You just upgraded your local development environment, updated Xcode, or bumped a minor patch version in your React Native project. You open your terminal, run your standard iOS build command, and instead of a clean bundling process, the terminal throws a massive wall of raw C++ compiler text at you.

The error logs likely point to internal framework files like Yoga.cpp, glog, or the fmt library, screaming about constexpr or consteval issues, or complaining that a specific language standard identifier is missing.

This is one of the single most frustrating traps in mobile development. Your JavaScript is perfect. Your React components are clean. But your entire build is dead because an underlying C++ compilation standard is fighting your new Xcode tooling.

Why This Happens to JavaScript Developers

React Native relies heavily on a core C++ layout engine called Yoga under the hood. When Apple updates Xcode, they also update the underlying compiler tools (Clang) and shift the default C++ language dialect standard forward (for example, enforcing strict C++20 or C++23 rules).
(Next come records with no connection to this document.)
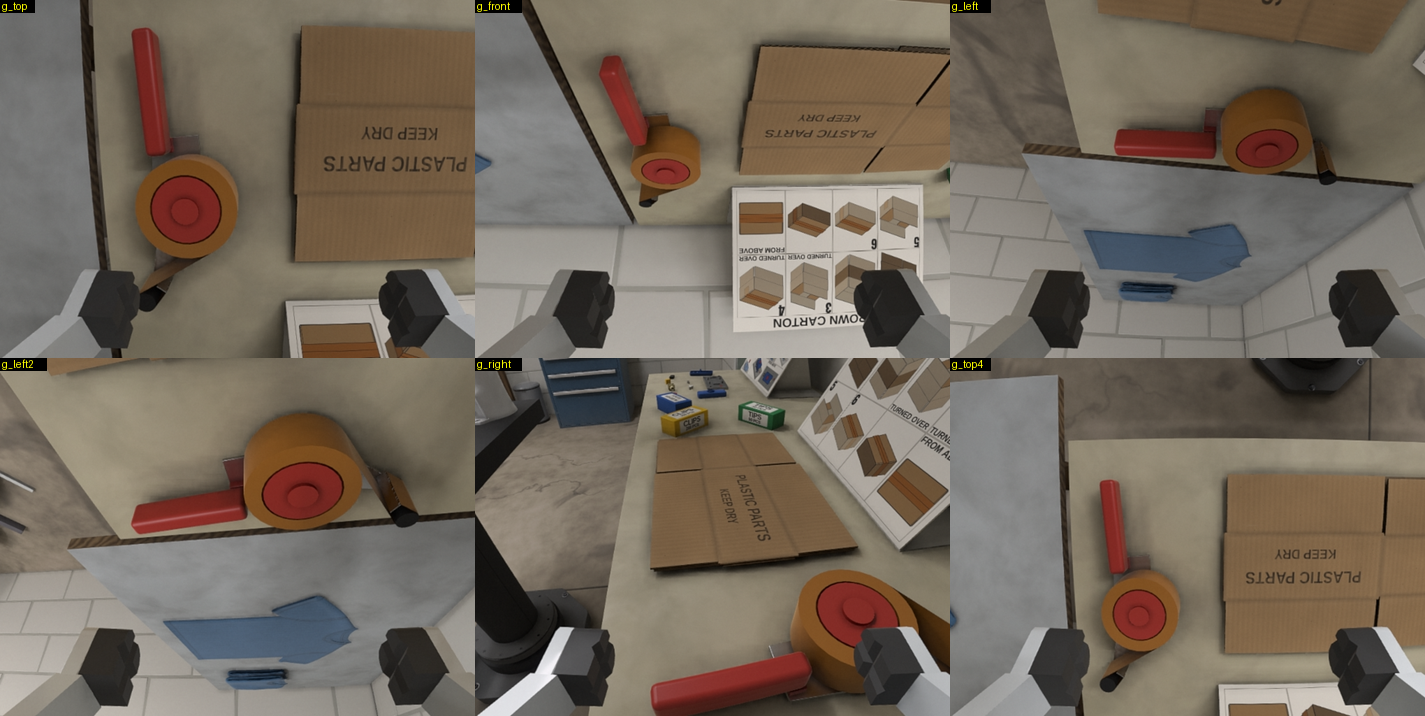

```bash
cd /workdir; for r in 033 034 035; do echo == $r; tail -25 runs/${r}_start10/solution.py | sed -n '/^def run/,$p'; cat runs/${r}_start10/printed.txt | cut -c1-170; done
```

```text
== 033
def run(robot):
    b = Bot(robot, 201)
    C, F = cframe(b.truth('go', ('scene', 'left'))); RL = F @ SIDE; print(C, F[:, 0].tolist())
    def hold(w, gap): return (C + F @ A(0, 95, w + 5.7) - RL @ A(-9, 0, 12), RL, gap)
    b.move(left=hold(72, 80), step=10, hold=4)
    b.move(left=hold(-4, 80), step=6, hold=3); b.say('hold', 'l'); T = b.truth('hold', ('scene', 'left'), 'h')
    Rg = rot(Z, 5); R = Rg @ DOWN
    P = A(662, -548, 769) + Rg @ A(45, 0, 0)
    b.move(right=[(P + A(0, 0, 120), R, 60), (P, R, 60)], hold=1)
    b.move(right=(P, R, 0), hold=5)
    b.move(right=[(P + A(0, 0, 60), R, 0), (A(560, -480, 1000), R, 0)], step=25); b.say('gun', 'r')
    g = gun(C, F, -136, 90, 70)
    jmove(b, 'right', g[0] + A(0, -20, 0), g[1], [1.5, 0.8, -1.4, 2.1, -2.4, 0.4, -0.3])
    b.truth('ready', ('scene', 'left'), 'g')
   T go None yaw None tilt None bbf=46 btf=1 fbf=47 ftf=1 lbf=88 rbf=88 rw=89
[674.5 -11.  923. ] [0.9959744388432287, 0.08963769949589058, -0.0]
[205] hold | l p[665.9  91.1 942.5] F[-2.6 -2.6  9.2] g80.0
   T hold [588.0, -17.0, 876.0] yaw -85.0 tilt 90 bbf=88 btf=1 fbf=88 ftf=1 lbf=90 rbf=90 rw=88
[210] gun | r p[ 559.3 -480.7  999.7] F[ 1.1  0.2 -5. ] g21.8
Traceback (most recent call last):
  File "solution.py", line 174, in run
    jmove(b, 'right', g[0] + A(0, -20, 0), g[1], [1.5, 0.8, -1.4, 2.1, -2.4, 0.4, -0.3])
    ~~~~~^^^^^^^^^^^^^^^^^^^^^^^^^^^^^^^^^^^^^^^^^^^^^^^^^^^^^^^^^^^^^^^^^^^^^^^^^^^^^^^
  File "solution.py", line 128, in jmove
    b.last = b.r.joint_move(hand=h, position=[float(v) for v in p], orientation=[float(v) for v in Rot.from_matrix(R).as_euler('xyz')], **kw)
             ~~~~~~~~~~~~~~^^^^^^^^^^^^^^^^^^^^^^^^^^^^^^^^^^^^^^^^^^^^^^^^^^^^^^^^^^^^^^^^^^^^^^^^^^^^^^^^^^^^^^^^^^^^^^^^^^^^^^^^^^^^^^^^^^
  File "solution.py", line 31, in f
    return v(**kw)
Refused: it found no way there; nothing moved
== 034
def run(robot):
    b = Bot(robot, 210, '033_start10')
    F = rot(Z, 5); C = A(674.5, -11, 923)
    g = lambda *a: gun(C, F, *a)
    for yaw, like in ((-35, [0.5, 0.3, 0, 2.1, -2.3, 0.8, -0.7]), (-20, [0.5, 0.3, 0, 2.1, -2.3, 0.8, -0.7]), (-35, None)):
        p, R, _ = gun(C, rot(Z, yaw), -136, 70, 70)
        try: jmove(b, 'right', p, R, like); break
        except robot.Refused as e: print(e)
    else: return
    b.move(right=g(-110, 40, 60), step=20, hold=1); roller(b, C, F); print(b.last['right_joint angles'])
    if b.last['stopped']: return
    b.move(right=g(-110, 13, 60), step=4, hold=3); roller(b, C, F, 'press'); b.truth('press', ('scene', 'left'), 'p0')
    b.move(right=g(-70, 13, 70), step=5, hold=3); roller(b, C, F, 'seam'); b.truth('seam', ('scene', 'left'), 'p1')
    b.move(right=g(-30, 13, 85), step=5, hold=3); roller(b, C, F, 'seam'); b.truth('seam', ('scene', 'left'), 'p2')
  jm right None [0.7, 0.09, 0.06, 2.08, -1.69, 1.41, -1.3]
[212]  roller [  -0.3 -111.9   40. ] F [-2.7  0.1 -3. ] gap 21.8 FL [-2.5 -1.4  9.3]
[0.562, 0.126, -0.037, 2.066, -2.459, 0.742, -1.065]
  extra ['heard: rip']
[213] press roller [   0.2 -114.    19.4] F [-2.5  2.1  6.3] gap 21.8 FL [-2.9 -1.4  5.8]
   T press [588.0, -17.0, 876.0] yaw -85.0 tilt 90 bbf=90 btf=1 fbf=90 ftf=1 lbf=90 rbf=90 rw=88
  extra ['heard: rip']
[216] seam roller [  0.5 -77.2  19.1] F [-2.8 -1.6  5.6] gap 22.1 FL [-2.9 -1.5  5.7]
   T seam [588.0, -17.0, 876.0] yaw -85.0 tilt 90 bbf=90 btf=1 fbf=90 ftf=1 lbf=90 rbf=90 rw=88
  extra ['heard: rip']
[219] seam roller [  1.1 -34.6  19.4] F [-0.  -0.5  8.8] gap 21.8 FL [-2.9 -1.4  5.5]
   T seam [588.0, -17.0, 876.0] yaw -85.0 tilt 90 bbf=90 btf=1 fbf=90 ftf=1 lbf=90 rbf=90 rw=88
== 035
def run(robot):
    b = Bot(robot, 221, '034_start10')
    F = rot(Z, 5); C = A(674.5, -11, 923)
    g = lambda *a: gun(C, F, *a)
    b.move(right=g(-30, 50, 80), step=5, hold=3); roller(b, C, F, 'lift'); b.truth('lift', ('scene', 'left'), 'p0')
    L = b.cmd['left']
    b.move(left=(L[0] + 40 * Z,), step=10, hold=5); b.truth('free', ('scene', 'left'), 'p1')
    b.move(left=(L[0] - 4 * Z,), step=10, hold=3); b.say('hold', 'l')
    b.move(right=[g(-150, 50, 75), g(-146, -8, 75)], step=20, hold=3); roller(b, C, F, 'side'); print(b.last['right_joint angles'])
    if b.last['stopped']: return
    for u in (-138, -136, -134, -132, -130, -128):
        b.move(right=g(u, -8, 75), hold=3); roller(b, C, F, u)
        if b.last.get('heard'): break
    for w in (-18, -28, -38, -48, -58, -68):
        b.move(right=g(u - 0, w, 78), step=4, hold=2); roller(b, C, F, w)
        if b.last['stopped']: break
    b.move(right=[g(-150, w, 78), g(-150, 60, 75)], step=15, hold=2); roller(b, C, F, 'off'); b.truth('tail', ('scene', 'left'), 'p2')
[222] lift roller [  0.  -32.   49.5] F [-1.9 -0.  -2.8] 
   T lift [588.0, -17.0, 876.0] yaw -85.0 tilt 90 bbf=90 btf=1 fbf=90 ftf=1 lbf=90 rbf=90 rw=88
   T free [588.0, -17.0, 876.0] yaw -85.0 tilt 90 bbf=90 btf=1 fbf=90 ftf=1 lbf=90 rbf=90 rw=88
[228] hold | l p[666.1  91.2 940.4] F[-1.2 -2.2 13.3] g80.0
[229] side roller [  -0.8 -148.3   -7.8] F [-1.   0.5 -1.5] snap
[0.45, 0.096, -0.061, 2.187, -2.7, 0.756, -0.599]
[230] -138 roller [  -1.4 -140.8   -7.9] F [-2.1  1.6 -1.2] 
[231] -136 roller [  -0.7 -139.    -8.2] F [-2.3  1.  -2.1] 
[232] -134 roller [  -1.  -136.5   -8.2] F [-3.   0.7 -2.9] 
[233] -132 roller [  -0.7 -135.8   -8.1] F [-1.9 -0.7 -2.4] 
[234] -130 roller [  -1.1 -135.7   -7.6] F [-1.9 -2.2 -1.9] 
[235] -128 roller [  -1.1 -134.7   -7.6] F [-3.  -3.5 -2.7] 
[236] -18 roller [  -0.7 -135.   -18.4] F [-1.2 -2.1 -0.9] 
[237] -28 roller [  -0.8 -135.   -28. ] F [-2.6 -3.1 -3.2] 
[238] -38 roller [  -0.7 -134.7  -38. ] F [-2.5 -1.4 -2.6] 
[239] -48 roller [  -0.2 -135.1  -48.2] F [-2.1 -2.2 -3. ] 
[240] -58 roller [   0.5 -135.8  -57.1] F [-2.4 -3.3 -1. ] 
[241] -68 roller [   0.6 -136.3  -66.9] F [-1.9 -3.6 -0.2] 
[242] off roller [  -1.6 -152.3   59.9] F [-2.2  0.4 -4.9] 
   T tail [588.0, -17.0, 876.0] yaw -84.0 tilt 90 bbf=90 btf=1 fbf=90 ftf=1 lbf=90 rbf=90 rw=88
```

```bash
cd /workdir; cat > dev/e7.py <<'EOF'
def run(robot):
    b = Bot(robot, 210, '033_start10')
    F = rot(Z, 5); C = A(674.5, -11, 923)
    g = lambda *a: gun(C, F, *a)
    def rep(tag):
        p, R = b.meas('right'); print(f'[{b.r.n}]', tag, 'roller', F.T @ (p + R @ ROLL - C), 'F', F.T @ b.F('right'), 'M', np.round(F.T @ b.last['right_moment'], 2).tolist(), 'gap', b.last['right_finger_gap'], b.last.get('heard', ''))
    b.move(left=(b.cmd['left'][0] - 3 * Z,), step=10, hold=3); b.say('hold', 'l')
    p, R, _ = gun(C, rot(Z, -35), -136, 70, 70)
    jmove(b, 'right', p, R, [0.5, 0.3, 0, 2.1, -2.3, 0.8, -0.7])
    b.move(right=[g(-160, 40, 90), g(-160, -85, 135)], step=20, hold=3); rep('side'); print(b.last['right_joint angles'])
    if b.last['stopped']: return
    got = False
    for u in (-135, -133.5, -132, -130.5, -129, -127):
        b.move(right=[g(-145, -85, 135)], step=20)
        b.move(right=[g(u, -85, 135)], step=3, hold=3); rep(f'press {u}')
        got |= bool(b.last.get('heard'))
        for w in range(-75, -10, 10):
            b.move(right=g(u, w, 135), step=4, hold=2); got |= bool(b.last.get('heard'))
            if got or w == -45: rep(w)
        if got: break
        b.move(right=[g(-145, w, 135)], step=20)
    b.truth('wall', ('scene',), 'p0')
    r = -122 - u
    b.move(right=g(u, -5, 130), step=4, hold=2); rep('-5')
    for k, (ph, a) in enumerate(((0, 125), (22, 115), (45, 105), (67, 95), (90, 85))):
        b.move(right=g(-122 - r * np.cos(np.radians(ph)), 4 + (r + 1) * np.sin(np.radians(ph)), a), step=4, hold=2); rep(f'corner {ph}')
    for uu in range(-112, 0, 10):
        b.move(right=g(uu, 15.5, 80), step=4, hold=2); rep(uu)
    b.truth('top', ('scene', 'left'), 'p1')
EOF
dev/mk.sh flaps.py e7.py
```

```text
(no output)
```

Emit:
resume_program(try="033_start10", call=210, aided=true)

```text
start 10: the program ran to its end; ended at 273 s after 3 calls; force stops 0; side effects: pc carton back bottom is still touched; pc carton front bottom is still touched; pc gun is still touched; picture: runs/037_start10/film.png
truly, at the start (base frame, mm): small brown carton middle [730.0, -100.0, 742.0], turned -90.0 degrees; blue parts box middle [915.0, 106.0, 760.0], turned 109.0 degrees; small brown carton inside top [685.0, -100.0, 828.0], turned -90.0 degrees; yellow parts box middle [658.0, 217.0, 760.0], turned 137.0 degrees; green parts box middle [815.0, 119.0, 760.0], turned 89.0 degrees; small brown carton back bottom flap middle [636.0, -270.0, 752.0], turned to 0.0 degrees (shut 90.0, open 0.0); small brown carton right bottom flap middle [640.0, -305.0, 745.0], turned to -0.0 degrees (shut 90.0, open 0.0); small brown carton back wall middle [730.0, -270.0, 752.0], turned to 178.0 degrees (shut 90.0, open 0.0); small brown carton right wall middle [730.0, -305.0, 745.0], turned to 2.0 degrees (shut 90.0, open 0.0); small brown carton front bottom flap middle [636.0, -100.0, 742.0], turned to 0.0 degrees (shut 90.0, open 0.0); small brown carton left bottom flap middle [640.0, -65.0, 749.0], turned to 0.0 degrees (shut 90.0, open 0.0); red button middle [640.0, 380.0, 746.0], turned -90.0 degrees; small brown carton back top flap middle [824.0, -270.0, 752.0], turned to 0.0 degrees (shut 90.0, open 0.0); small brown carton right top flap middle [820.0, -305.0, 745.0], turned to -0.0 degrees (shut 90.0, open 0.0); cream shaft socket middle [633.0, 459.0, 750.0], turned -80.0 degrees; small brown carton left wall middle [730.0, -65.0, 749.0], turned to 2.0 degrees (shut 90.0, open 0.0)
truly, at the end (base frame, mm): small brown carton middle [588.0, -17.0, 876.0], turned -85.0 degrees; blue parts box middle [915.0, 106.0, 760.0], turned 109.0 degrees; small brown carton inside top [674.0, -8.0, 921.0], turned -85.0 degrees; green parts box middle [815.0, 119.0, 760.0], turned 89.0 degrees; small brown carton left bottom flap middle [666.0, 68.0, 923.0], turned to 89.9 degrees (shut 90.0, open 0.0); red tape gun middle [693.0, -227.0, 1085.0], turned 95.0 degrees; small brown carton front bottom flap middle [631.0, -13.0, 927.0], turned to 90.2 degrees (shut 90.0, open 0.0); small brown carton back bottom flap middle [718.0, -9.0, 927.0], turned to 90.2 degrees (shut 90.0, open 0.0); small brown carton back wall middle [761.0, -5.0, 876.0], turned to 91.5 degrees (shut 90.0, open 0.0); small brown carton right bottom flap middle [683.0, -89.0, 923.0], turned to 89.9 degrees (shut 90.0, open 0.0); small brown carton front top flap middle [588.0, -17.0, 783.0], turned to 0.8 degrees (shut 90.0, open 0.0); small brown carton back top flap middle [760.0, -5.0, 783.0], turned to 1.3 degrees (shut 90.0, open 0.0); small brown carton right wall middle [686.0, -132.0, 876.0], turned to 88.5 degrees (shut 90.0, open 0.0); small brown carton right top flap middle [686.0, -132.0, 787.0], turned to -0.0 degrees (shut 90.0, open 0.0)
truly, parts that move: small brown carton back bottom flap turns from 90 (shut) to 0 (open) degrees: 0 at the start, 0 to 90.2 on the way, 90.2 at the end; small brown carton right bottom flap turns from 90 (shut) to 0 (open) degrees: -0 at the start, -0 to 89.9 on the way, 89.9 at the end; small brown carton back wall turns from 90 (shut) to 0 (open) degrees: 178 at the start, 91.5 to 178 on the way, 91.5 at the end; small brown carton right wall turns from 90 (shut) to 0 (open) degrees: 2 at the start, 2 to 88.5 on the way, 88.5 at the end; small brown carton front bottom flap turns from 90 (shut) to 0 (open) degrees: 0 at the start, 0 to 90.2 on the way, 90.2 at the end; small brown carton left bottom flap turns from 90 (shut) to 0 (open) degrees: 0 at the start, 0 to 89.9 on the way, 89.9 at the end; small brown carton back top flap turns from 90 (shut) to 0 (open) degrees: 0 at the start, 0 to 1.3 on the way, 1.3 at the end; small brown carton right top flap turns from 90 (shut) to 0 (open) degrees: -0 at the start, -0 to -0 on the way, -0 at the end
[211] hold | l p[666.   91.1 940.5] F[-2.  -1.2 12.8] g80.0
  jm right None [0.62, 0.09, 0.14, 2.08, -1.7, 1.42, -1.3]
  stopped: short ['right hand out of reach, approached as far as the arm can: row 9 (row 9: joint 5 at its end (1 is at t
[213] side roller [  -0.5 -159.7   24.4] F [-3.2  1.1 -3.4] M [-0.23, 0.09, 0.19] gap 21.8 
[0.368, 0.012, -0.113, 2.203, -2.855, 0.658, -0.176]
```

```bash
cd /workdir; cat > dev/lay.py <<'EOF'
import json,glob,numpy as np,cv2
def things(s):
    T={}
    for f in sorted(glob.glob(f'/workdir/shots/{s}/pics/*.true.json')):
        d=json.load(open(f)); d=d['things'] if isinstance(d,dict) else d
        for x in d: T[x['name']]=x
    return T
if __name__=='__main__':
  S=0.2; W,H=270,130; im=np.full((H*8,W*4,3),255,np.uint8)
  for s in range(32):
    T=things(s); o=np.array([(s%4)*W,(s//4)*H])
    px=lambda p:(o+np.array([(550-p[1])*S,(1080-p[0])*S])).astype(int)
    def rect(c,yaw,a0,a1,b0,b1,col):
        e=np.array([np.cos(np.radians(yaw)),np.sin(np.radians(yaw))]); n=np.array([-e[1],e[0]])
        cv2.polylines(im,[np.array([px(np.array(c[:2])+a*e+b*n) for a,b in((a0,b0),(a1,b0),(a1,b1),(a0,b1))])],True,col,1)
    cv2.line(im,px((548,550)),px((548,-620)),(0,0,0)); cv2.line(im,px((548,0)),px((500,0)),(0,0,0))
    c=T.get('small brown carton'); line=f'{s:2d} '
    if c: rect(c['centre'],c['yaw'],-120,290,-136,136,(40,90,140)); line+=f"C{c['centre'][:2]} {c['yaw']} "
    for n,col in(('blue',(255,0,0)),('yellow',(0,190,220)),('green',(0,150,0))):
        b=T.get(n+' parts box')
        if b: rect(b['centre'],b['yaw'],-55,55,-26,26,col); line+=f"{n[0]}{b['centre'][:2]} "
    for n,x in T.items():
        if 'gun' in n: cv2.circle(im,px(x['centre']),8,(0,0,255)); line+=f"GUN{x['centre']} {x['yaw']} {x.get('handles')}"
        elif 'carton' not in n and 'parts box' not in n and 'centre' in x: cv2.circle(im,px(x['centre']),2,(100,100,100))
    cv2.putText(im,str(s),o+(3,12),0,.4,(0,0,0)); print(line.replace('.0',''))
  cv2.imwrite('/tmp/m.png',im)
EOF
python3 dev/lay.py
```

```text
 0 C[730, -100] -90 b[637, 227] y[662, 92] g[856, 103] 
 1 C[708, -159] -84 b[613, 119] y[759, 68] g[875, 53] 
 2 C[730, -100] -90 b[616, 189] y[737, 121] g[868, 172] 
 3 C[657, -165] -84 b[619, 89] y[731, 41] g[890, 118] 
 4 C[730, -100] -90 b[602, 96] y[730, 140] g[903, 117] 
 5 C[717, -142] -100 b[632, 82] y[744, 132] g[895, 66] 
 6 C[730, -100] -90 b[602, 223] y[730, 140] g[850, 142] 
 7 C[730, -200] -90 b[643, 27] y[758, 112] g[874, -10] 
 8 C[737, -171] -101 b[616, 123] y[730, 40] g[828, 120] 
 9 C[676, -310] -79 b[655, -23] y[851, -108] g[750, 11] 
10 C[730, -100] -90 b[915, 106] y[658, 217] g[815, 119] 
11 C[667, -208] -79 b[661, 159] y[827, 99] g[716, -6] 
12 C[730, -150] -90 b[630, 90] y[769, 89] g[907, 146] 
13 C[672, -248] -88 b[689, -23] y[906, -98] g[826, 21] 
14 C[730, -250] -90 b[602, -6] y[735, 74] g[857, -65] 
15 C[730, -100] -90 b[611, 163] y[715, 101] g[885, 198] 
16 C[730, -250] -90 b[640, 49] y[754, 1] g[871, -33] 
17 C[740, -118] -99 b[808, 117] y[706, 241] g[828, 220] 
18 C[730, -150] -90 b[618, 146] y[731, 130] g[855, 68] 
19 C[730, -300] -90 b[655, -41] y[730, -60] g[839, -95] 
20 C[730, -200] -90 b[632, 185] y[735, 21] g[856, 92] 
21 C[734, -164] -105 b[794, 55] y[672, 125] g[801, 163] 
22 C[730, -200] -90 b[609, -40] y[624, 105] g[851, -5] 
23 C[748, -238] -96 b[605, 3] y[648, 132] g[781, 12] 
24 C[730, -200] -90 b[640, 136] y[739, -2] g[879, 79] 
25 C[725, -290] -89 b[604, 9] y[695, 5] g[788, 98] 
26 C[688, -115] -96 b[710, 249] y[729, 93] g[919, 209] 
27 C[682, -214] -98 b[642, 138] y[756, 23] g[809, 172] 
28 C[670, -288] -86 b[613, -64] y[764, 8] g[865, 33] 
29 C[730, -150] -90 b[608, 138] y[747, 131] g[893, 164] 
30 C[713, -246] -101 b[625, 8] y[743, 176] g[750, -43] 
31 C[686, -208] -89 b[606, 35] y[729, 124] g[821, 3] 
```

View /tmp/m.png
If an older version of a library in your node_modules uses a syntax decoration that the new compiler now considers illegal or deprecated, the native compilation step fails instantly. Because most mobile developers do not actively write pure C++, looking at a raw Clang compiler failure feels like looking at alien code.

Nuking DerivedData or running pod install twenty times will not change the fact that the compiler rules have changed.

The Solution: Force the C++ Language Standard Backwards

Instead of attempting to manually modify source code deep inside your native node_modules dependencies (which will just get overwritten the next time you install packages), you can use a CocoaPods post-install hook to force the compiler to accept the specific language dialect your dependencies need to pass the check.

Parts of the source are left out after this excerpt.